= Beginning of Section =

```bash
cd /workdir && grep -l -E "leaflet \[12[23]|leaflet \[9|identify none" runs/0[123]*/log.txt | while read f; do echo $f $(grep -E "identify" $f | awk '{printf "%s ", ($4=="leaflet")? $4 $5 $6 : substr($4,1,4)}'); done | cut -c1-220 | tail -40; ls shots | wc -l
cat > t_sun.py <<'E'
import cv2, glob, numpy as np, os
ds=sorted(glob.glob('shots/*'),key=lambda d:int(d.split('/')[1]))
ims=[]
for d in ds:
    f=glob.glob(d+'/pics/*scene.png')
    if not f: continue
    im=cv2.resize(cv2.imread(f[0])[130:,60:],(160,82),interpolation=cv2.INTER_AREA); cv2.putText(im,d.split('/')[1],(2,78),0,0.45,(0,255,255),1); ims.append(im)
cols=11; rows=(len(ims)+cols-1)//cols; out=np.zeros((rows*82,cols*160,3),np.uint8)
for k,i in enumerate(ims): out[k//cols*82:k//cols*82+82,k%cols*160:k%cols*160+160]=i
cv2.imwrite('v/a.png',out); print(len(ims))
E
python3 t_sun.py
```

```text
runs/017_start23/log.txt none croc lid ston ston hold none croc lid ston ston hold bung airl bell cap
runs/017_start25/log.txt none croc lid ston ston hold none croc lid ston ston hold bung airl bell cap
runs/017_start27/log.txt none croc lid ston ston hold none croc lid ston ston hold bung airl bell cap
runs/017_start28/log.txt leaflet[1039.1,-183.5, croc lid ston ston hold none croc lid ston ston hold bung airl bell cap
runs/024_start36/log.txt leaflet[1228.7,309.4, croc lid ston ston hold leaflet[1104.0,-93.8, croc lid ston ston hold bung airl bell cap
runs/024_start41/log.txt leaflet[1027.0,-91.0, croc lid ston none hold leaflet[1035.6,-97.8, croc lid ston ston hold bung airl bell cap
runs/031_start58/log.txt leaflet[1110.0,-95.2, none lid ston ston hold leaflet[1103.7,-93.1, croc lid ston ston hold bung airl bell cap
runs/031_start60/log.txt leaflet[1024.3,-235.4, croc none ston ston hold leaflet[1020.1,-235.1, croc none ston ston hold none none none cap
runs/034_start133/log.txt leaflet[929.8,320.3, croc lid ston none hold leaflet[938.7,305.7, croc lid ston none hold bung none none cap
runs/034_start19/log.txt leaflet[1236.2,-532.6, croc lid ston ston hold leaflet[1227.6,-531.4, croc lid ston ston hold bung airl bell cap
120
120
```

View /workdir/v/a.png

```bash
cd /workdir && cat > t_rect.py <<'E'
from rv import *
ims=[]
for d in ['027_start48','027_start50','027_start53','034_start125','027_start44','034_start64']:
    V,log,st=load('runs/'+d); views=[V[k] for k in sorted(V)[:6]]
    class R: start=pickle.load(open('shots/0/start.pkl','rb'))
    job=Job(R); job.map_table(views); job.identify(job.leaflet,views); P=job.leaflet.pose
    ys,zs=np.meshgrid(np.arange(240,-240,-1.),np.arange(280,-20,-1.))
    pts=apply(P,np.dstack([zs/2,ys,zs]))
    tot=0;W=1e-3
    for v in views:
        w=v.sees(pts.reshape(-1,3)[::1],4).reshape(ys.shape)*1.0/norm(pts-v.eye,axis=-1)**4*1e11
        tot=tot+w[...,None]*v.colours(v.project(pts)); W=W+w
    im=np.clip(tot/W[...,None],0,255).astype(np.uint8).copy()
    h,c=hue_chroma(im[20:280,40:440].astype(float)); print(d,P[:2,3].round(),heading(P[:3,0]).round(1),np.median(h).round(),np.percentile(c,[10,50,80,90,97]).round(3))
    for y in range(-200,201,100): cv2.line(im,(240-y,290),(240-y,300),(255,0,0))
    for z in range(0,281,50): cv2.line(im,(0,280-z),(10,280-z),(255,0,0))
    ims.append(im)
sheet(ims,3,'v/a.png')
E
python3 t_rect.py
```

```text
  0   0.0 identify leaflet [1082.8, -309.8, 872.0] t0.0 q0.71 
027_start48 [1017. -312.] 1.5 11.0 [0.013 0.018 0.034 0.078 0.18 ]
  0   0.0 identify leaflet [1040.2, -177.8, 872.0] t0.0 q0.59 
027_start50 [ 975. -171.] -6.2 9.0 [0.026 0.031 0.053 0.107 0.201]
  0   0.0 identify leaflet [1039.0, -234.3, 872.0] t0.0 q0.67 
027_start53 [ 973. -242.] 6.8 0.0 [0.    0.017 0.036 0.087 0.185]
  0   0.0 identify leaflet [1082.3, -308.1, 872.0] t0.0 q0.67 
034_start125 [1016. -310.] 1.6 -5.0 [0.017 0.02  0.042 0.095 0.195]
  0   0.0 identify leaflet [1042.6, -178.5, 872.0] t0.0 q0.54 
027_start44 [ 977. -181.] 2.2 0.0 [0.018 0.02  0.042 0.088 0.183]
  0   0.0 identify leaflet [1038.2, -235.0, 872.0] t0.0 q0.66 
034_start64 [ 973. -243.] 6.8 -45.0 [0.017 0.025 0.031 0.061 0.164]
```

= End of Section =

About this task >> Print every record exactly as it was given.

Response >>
```bash
cd /workdir && grep -l -E "leaflet \[12[23]|leaflet \[9|identify none" runs/0[123]*/log.txt | while read f; do echo $f $(grep -E "identify" $f | awk '{printf "%s ", ($4=="leaflet")? $4 $5 $6 : substr($4,1,4)}'); done | cut -c1-220 | tail -40; ls shots | wc -l
cat > t_sun.py <<'E'
import cv2, glob, numpy as np, os
ds=sorted(glob.glob('shots/*'),key=lambda d:int(d.split('/')[1]))
ims=[]
for d in ds:
    f=glob.glob(d+'/pics/*scene.png')
    if not f: continue
    im=cv2.resize(cv2.imread(f[0])[130:,60:],(160,82),interpolation=cv2.INTER_AREA); cv2.putText(im,d.split('/')[1],(2,78),0,0.45,(0,255,255),1); ims.append(im)
cols=11; rows=(len(ims)+cols-1)//cols; out=np.zeros((rows*82,cols*160,3),np.uint8)
for k,i in enumerate(ims): out[k//cols*82:k//cols*82+82,k%cols*160:k%cols*160+160]=i
cv2.imwrite('v/a.png',out); print(len(ims))
E
python3 t_sun.py
```

```text
runs/017_start23/log.txt none croc lid ston ston hold none croc lid ston ston hold bung airl bell cap
runs/017_start25/log.txt none croc lid ston ston hold none croc lid ston ston hold bung airl bell cap
runs/017_start27/log.txt none croc lid ston ston hold none croc lid ston ston hold bung airl bell cap
runs/017_start28/log.txt leaflet[1039.1,-183.5, croc lid ston ston hold none croc lid ston ston hold bung airl bell cap
runs/024_start36/log.txt leaflet[1228.7,309.4, croc lid ston ston hold leaflet[1104.0,-93.8, croc lid ston ston hold bung airl bell cap
runs/024_start41/log.txt leaflet[1027.0,-91.0, croc lid ston none hold leaflet[1035.6,-97.8, croc lid ston ston hold bung airl bell cap
runs/031_start58/log.txt leaflet[1110.0,-95.2, none lid ston ston hold leaflet[1103.7,-93.1, croc lid ston ston hold bung airl bell cap
runs/031_start60/log.txt leaflet[1024.3,-235.4, croc none ston ston hold leaflet[1020.1,-235.1, croc none ston ston hold none none none cap
runs/034_start133/log.txt leaflet[929.8,320.3, croc lid ston none hold leaflet[938.7,305.7, croc lid ston none hold bung none none cap
runs/034_start19/log.txt leaflet[1236.2,-532.6, croc lid ston ston hold leaflet[1227.6,-531.4, croc lid ston ston hold bung airl bell cap
120
120
```

View /workdir/v/a.png

```bash
cd /workdir && cat > t_rect.py <<'E'
from rv import *
ims=[]
for d in ['027_start48','027_start50','027_start53','034_start125','027_start44','034_start64']:
    V,log,st=load('runs/'+d); views=[V[k] for k in sorted(V)[:6]]
    class R: start=pickle.load(open('shots/0/start.pkl','rb'))
    job=Job(R); job.map_table(views); job.identify(job.leaflet,views); P=job.leaflet.pose
    ys,zs=np.meshgrid(np.arange(240,-240,-1.),np.arange(280,-20,-1.))
    pts=apply(P,np.dstack([zs/2,ys,zs]))
    tot=0;W=1e-3
    for v in views:
        w=v.sees(pts.reshape(-1,3)[::1],4).reshape(ys.shape)*1.0/norm(pts-v.eye,axis=-1)**4*1e11
        tot=tot+w[...,None]*v.colours(v.project(pts)); W=W+w
    im=np.clip(tot/W[...,None],0,255).astype(np.uint8).copy()
    h,c=hue_chroma(im[20:280,40:440].astype(float)); print(d,P[:2,3].round(),heading(P[:3,0]).round(1),np.median(h).round(),np.percentile(c,[10,50,80,90,97]).round(3))
    for y in range(-200,201,100): cv2.line(im,(240-y,290),(240-y,300),(255,0,0))
    for z in range(0,281,50): cv2.line(im,(0,280-z),(10,280-z),(255,0,0))
    ims.append(im)
sheet(ims,3,'v/a.png')
E
python3 t_rect.py
```

```text
  0   0.0 identify leaflet [1082.8, -309.8, 872.0] t0.0 q0.71 
027_start48 [1017. -312.] 1.5 11.0 [0.013 0.018 0.034 0.078 0.18 ]
  0   0.0 identify leaflet [1040.2, -177.8, 872.0] t0.0 q0.59 
027_start50 [ 975. -171.] -6.2 9.0 [0.026 0.031 0.053 0.107 0.201]
  0   0.0 identify leaflet [1039.0, -234.3, 872.0] t0.0 q0.67 
027_start53 [ 973. -242.] 6.8 0.0 [0.    0.017 0.036 0.087 0.185]
  0   0.0 identify leaflet [1082.3, -308.1, 872.0] t0.0 q0.67 
034_start125 [1016. -310.] 1.6 -5.0 [0.017 0.02  0.042 0.095 0.195]
  0   0.0 identify leaflet [1042.6, -178.5, 872.0] t0.0 q0.54 
027_start44 [ 977. -181.] 2.2 0.0 [0.018 0.02  0.042 0.088 0.183]
  0   0.0 identify leaflet [1038.2, -235.0, 872.0] t0.0 q0.66 
034_start64 [ 973. -243.] 6.8 -45.0 [0.017 0.025 0.031 0.061 0.164]
```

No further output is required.